In his 35-year career, Virgil Finlay produced over 2,600 illustrations, a remarkable achievement considering his labor-intensive and time-consuming drawing style.

”Instead of the typical pen and ink or carbon pencil drawings produced by most pulp illustrators, Finlay used a unique technique combining scratchboard—in which a clay-covered board is coated with black ink and the artist scratches away white lines from the black using a sharp blade—with intricate pen cross-hatching and an astonishingly painstaking method of creating tones called stipple.

Contrasted with hatching, or crossed lines, stippling is a time-consuming process in which tones are created with hundreds of tiny individual dots, carefully placed and dripped off the end of an ultra-fine dip pen, one dot at time.” [source]Face in the Abyss
Gouache on illustration board
Appeared on the cover of Famous Fantastic Mysteries magazine for ”Face in the Abyss” by A. Merritt, Frank A. Munsey Co., October 1940

”He came out of his coma. We left a sketch pad and pencils by the bed. He did a drawing, he went back into the coma, and died.”– Lail Finlay, Virgil Finlay’s daughter

Three Against the Stars
Scratchboard, pen and ink
Interior illustration in Fantastic Novels Magazine for ”Three Against the Stars”, by Eric North, New Publications, Inc., May 1950


The Lovers
Scratchboard, pen and ink
Appeared in Startling Stories magazine for ”The Lovers” by Philip José Farmer, Better Publications, August 1952

For the first time in science fiction history an Earth man and an alien woman have a sexual love affair in Philip José Farmer’s ”The Lovers”. This was quite groundbreaking yet controversial in 1950s American pop culture; however, it would seem quite tame compared to today’s science fiction books and films.

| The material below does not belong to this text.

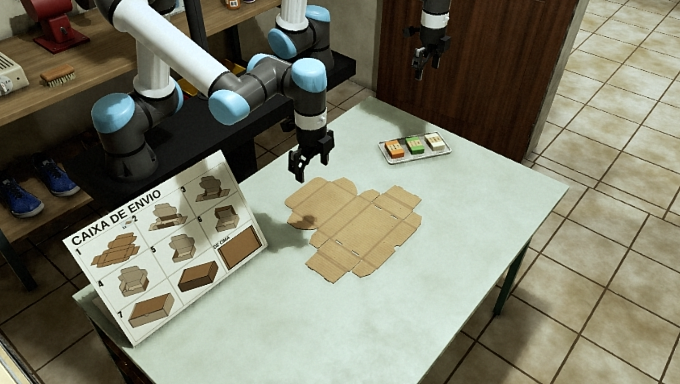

Woman reclining in lunar landscape, c. 1955
Scratchboard, pen and ink


Conquest of the Moon Pool
Scratchboard, pen and ink
Interior illustration in Fantastic Novels magazine for ”Conquest of the Moon Pool” by A. Merritt, New Publications, September 1948

From ”Conquest of the Moon Pool”:
”… and suddenly there before us stood two figures! One was a girl – a girl whose eyes were golden… whose softly curved lips were red as the royal coral and whose golden-brown hair reached to her knees! And the second was a gigantic frog – a woman frog… six feet high if an inch and with one webbed paw of its short, powerfully muscled forelegs resting upon the white should of the golden-eyed girl!”


Lur the Witch Woman with Her Consorts, Dwellers in the Mirage
Scratchboard, pen and ink
Appeared on the cover of Fantastic Novels for ”Dwellers in the Mirage”, written by A. Merritt, Frank A. Munsey Co., NY, April 1941

”Dwellers in the Mirage” introduction:
”The strangest adventure any man had encountered since time began faced Leif Langdon when he tumbled through that Alaskan mirage into a lost world.”

Adenturer Leif Langdon stumbles upon an uncommonly warm, hidden Arctic valley where he finds and falls in love with Evalie. Also in this valley are the Little People – elfin warriors fighting against Lur the Witch Woman and her demon riders who raid the Little People’s land for sacrifices to Kraken, their dark lord. Tapping into buried memories of another lifetime, Langdon realizes he had a past life as Kraken and as Lur’s lover. So begins Langdon’s inner struggle between his two selves.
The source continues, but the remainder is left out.